I press my hands to my face with the memory. Fuck, fuck, fuck. Kasey was family, until he wasn’t. And Ana was still the woman I loved.

It was snowing that day and so damn cold. I stood behind a tree and watched the ceremony, watched Ana’s body quake with tears that I was on some level responsible for creating. I had no choice but to kill Kasey, but I was still the man who pulled that trigger. As the guests slowly faded from the scene, Ana was the last person there that day. Her body quaked and her pain reached across the divide between us and bled right into me.

I needed to comfort her.

Only then did I step out from behind the tree, but my feet froze on the icy ground as I reminded myself that she shot me. She blamed me. She hates me. Some things about these memories are past tense. Some are both past and present. I have no idea why she even saved me from prosecution. Her gaze had lifted and she’d stared at me from a distance, and then she turned and walked away, her hate for everything to do with me crystal clear.
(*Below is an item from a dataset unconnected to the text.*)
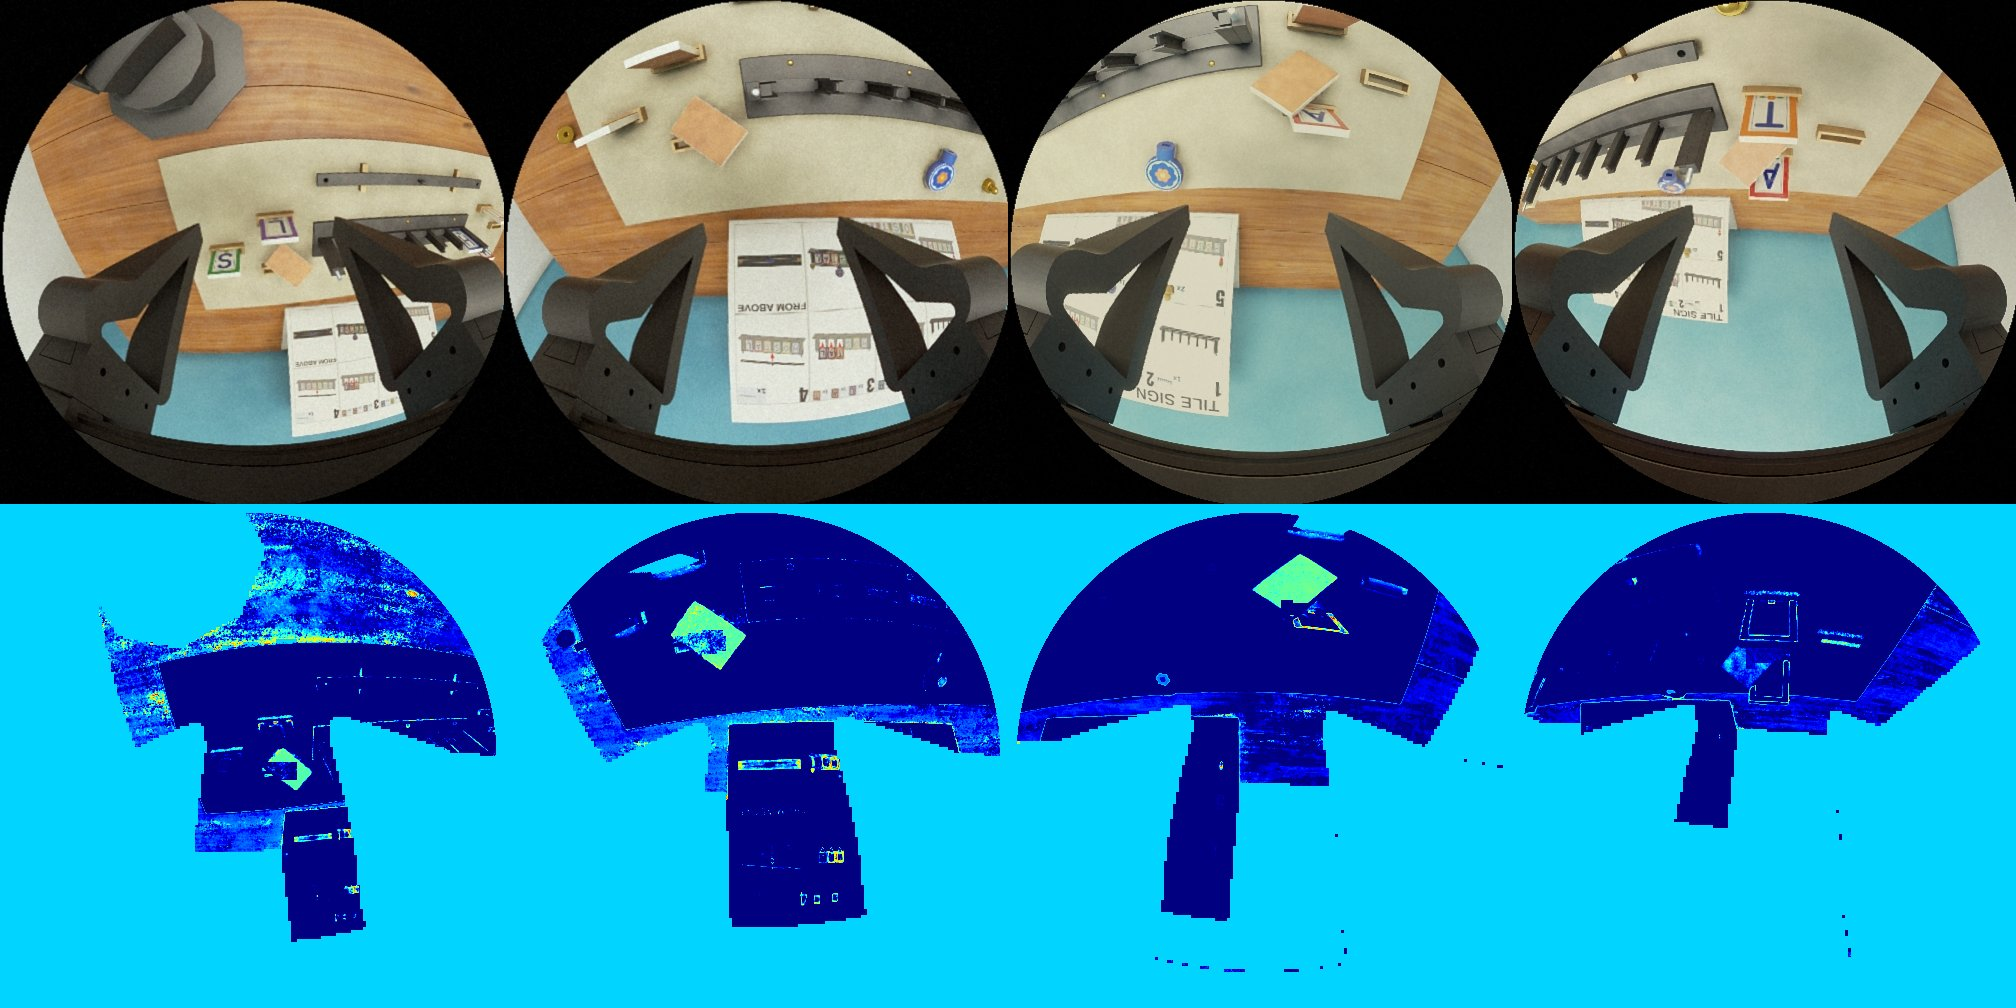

I turn off the water, and thank God for memories that remind me that she didn’t even hear my story. I’d walked in the door of The Ranch’s main living quarters. I grab the towel, seeing her tear-streaked face, hearing the words, she said to me at some point in that confrontation—I don’t even remember exactly when. “You bastard,” she’d hissed. “You killed him.” And that’s it. I’m done with this trip down memory lane.

I wrap the towel around me and for the good of both me and Ana, I grab my phone, turning on some good old classic rock n’ roll, AC/DC’s “Back in Black” and sing along. I pull on a pair of sweats I bought at the store for the drive, and don’t bother with a shirt. I dry my hair though—that shit is long—and the longer I’m in the bathroom, the better for me and Ana.

When I can stall no more, I decide I’ll give her the bathroom and go on to sleep while she’s in here. Then I don’t have to think about the bed and her in it naked, if at least one part of my body that is not my brain had its way.